VERTICAL MISALIGNMENT
Where the horizontal lines of the two images are misaligned and one is higher than the other when exactly overlaid.

IMAGE SIZE DIFFERENCES
If the prime lenses are not exactly matched or zoom lenses do not give the same image size for a given focal length then the Image Size Differences will need to be normalised in post.

KEYSTONING
Vertical Misalignment at the edges of one or both eyes as a result of Camera Convergence. A squared grid shot at an angle becomes a grid of trapezoids or
Keystones. When two such images are overlaid Vertical Misalignment occurs except in the middle of the frame. With the limited amount of Camera Convergence used in most instances the Keystoning is not enough to result in uncomfortable viewing.

BREAKING THE FRAME
If an object has Negative Parallax and is bisected by the edge of the frame then that object is Breaking the Frame and there is a visual/brain conflict. How can something be both in front of the Screen Plane (as suggested by the Negative Parallax) yet at the same time behind the Screen Plane, suggested by the fact that the subject is only partly visible? In life, the right eye sees MORE through the left hand side of a window than the left eye. For 3D displays, if a part of an object bisected by the edge of frame is in front of the Screen Window (with Negative Parallax) then the right eye is seeing LESS than the left eye.

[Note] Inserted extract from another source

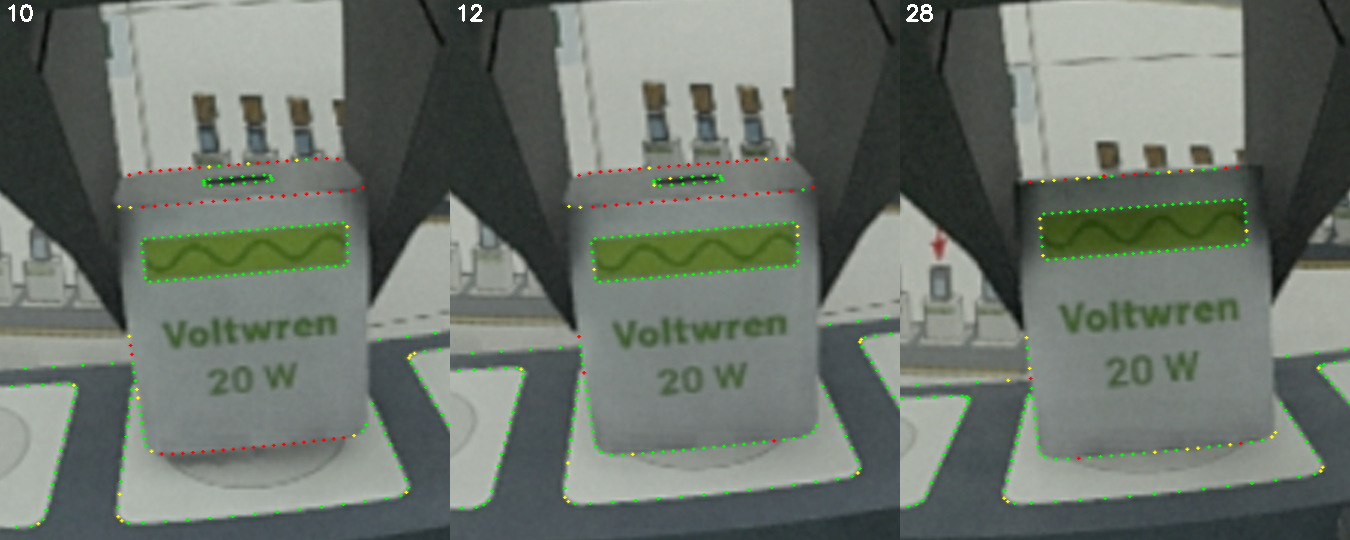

This is because in Negative Parallax the left eye image is to the right of the right eye image and thus there is more of the left eye on image on screen. This is not how we see in life and results in confusion and loss of the 3D illusion.

CROPPING MASK
A device to deal with objects that are Breaking the Frame. A Cropping Mask (applied in post) places a thin, opaque, mask on the left of the left eye image or the right of the right eye image in order to disguise the conflict on which ever side the object is breaking frame (and simultaneously if there are objects breaking frame both left and right). This makes the images easier to watch.

FLOATING WINDOWS
Similar to Cropping Masks but used to increase the Depth Budget. Solid black bar placed on the left of the left image and right of the right image to bring the window into audience space, and vice versa to move it back into screen space. Floating Windows are often dynamically faded in, may exist on one eye only and may be tilting towards or away from the viewer.

CARDBOARD CUT-OUT EFFECT
Where objects at the same distance from the camera/viewer look like flat planes with stereo space between them. The Cardboard Cut-out Effect is a result of using long lenses at too small an Interaxial. The use of wider Interaxials can help reduce the effect by giving objects more roundness; but this has to be executed with care, as one can end up with too much Parallax if objects get too close to camera.

WALL-EYE
Wall-eye effect is caused by excessive Positive Parallax, in which the eyes are asked to have Divergence greater than approx 1 degree per eye in order to Fuse the Images.

UNFUSABLE IMAGES
Images with either excessive Positive or Negative Parallax, so that the eyes are unable to either Converge or Diverge on them, and thus Fuse them as a Single Image.

GHOSTING
The on screen effect of image bleed from one eye’s image to the other eye’s image. This occurs particularly when shooting in high contrast situations or shooting objects of a dark or light colour in front of their opposite coloured backgrounds.

SORTING IT OUT IN POST
The Producer’s fall back position, maybe!